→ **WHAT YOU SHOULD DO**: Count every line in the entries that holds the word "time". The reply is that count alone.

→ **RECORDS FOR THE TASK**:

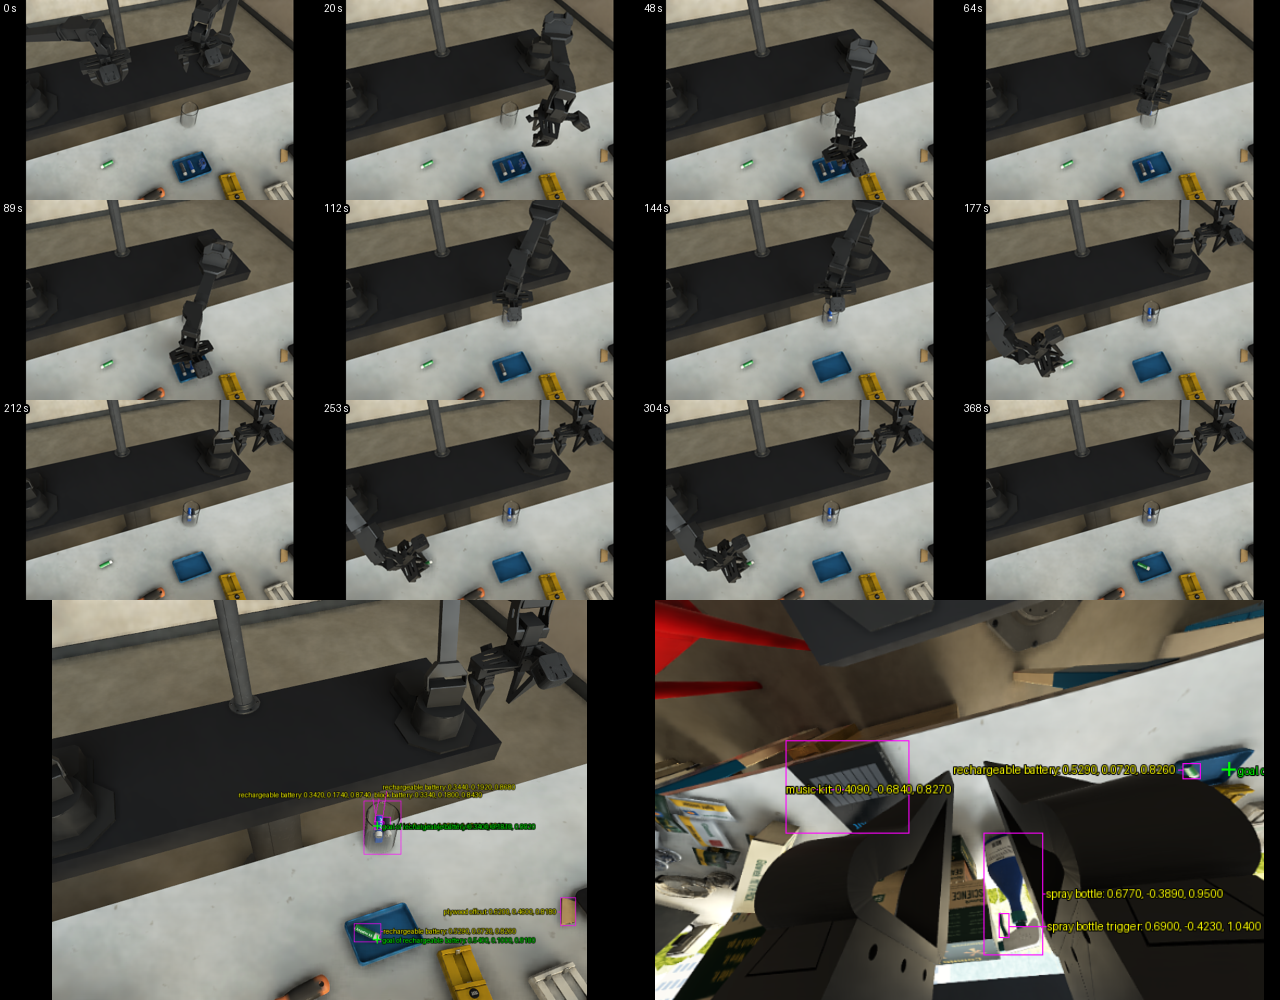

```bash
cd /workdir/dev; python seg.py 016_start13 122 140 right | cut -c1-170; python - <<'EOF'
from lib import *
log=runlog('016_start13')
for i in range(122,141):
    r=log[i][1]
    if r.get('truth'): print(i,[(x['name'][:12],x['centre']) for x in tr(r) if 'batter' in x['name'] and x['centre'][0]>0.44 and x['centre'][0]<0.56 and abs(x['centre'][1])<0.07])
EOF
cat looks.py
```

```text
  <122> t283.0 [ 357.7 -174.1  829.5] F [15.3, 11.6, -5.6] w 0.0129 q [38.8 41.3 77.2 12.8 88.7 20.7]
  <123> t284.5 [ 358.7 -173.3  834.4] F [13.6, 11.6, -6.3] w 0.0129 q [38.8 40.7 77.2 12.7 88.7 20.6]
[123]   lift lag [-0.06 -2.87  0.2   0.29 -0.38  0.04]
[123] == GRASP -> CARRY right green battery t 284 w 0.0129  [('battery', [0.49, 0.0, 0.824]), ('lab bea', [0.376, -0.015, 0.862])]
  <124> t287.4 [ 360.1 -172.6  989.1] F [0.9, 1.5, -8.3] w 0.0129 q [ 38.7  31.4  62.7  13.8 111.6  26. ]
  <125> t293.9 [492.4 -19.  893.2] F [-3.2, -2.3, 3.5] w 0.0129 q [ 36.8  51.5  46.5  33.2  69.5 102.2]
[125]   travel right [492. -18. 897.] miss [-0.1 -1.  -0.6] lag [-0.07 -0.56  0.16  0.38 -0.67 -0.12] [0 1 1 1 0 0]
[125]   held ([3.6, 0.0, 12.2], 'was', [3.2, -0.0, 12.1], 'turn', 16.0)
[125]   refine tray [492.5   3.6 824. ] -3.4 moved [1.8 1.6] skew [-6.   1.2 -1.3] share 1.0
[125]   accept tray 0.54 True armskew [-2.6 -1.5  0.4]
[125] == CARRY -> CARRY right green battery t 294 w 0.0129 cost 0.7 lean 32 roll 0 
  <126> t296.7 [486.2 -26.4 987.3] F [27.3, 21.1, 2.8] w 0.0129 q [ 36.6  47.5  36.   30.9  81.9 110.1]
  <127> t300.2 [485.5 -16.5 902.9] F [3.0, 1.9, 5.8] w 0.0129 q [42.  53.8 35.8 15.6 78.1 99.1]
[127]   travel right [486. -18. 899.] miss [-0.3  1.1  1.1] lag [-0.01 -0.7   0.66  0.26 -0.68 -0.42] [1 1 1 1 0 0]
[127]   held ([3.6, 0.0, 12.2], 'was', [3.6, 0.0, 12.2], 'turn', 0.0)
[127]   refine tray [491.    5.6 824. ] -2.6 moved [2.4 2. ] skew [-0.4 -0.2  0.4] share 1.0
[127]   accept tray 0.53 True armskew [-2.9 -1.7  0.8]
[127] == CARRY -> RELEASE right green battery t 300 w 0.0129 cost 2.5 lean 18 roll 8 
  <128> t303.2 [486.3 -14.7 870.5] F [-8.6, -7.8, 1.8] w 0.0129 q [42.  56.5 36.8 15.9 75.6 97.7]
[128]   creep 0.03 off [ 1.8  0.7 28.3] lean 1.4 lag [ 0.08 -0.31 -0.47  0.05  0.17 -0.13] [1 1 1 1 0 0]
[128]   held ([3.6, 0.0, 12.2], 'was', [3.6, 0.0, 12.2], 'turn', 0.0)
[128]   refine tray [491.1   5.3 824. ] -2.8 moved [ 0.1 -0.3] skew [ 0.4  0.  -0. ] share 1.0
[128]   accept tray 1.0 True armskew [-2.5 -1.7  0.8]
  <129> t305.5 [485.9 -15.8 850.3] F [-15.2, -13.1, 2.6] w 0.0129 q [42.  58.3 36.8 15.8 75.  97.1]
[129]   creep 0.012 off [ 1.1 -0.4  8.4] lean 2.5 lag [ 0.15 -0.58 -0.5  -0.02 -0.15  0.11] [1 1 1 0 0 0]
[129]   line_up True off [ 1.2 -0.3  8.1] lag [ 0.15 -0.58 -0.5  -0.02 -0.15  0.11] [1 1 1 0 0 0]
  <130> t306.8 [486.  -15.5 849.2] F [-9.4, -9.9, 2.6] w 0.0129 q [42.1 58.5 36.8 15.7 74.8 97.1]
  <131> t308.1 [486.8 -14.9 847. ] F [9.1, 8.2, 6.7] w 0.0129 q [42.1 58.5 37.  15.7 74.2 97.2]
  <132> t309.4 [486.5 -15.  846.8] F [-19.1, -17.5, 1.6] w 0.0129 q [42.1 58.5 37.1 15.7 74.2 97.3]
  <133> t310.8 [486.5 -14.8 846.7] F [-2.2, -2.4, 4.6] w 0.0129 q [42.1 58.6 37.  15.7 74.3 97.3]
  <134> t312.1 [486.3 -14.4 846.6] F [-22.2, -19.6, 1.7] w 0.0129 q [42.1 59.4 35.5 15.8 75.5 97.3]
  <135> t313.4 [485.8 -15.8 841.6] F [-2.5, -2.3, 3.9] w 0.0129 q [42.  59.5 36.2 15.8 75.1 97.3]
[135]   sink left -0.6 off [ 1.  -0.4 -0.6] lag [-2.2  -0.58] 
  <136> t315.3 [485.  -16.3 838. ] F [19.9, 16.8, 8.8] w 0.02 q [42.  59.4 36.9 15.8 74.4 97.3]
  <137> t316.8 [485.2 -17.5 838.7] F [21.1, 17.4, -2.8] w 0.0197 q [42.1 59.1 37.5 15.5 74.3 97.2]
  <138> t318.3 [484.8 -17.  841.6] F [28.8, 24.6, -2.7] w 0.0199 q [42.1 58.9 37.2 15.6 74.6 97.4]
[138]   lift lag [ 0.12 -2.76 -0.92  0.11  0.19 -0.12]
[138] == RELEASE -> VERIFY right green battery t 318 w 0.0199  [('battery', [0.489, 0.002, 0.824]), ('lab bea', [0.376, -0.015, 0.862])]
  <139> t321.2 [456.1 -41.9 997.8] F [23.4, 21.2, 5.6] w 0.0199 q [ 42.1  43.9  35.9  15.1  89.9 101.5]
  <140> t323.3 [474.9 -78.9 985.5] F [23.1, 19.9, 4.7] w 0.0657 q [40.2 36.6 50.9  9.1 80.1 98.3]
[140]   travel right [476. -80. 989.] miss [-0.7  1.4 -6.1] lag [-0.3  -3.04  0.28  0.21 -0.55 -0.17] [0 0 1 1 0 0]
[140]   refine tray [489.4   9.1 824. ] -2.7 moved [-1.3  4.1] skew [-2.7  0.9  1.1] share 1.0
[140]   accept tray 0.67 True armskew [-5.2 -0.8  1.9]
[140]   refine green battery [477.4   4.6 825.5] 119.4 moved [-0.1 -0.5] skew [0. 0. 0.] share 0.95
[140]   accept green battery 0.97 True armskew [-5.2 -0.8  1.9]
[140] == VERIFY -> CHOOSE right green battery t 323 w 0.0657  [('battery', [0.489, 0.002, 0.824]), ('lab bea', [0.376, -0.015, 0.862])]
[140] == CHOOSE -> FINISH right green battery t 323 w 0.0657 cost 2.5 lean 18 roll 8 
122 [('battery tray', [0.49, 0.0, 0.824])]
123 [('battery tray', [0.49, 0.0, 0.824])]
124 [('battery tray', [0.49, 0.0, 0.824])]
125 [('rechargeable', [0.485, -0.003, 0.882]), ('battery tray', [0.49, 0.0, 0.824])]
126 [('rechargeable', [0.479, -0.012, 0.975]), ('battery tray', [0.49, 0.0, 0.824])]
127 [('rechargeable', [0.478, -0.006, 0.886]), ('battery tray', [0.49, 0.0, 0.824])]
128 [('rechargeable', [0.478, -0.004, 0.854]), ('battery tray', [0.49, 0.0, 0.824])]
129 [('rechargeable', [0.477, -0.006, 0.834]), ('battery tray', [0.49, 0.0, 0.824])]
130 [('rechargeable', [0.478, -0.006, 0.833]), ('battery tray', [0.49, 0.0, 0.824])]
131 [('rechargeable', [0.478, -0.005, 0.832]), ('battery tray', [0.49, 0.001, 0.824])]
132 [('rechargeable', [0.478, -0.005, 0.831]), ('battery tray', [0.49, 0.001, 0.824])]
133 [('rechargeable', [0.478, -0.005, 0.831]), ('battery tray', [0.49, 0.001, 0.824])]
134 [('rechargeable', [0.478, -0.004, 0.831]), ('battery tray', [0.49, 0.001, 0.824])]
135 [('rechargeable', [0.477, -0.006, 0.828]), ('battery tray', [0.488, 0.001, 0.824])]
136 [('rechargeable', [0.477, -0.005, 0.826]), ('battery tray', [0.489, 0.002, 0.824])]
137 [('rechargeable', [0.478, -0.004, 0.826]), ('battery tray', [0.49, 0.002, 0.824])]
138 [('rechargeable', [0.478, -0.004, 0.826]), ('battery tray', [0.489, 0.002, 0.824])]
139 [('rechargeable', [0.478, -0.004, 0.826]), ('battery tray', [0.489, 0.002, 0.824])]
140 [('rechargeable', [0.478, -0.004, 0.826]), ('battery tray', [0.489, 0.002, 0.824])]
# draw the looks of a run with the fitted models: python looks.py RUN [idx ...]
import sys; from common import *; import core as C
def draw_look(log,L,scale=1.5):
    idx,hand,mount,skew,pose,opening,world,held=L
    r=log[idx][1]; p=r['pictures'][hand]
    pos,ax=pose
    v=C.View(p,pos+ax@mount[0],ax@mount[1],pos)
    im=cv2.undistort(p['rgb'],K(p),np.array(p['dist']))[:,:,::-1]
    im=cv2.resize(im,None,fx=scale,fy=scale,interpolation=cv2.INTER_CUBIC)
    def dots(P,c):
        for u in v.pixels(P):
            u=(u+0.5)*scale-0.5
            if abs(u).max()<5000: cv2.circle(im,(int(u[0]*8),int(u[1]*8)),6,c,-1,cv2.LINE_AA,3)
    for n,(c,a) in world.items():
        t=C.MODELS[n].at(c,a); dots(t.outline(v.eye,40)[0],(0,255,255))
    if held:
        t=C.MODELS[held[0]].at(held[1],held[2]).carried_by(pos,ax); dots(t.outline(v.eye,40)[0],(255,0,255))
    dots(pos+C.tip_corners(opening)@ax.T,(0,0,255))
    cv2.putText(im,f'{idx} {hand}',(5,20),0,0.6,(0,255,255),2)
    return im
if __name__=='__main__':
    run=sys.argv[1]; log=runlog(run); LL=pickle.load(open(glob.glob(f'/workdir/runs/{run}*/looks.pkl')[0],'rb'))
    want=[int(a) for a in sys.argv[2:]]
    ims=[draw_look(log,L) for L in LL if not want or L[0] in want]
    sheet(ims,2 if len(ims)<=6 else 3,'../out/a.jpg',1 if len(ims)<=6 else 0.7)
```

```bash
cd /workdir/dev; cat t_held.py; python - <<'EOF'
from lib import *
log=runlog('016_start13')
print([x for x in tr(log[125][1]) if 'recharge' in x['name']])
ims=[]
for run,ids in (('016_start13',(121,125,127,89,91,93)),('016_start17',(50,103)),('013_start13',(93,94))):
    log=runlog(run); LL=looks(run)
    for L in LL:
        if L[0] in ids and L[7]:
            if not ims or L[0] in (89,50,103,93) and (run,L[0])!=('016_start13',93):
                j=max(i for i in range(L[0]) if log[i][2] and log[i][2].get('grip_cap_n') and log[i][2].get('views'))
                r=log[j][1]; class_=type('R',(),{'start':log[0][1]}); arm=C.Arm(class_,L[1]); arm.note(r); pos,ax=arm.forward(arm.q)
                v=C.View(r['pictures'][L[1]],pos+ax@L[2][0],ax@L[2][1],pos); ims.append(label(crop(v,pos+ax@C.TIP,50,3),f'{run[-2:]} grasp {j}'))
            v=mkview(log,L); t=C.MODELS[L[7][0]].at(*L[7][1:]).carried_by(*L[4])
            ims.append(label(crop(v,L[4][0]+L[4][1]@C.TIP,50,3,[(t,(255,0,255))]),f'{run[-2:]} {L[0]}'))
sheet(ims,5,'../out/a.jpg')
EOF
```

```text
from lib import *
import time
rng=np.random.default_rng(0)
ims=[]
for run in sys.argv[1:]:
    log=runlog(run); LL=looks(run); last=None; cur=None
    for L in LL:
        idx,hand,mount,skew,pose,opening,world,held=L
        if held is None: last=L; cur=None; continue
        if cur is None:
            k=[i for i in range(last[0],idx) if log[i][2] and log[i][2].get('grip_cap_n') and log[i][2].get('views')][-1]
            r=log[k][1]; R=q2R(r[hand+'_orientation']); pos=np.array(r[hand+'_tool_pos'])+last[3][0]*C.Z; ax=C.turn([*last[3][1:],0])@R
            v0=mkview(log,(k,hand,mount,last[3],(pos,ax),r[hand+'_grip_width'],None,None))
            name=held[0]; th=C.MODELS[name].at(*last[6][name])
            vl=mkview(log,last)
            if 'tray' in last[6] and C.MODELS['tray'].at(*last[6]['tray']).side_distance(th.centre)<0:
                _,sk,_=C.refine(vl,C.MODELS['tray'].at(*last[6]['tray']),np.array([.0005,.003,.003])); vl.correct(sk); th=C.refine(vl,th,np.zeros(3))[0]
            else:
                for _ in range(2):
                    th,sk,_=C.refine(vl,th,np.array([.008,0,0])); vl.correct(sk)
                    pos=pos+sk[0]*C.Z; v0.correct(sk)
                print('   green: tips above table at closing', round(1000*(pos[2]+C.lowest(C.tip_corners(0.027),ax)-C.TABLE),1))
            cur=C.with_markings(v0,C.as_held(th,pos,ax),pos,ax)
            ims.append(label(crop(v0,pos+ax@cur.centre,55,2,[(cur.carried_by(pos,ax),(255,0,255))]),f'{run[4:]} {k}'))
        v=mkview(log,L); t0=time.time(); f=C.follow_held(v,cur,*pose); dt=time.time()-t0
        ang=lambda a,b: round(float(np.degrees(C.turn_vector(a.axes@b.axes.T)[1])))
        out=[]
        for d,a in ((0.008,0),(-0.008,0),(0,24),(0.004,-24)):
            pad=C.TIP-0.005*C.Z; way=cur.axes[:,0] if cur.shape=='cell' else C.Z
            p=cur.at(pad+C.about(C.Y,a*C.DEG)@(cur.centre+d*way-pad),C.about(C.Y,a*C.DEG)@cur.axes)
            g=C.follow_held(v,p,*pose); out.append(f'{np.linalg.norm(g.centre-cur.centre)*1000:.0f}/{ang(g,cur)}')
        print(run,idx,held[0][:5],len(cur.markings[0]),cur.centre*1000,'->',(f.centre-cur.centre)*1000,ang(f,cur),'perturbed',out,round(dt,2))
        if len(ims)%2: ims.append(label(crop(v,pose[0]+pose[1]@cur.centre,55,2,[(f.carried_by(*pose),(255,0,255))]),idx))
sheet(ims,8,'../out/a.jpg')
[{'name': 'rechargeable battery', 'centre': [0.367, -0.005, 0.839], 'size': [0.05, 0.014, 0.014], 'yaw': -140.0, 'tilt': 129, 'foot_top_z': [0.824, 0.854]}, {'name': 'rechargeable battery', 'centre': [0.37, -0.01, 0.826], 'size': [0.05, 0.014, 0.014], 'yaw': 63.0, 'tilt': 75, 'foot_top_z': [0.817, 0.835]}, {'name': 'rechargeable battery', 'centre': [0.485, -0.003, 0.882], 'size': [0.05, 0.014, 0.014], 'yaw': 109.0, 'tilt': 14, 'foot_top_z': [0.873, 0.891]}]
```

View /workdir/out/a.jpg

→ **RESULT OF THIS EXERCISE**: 2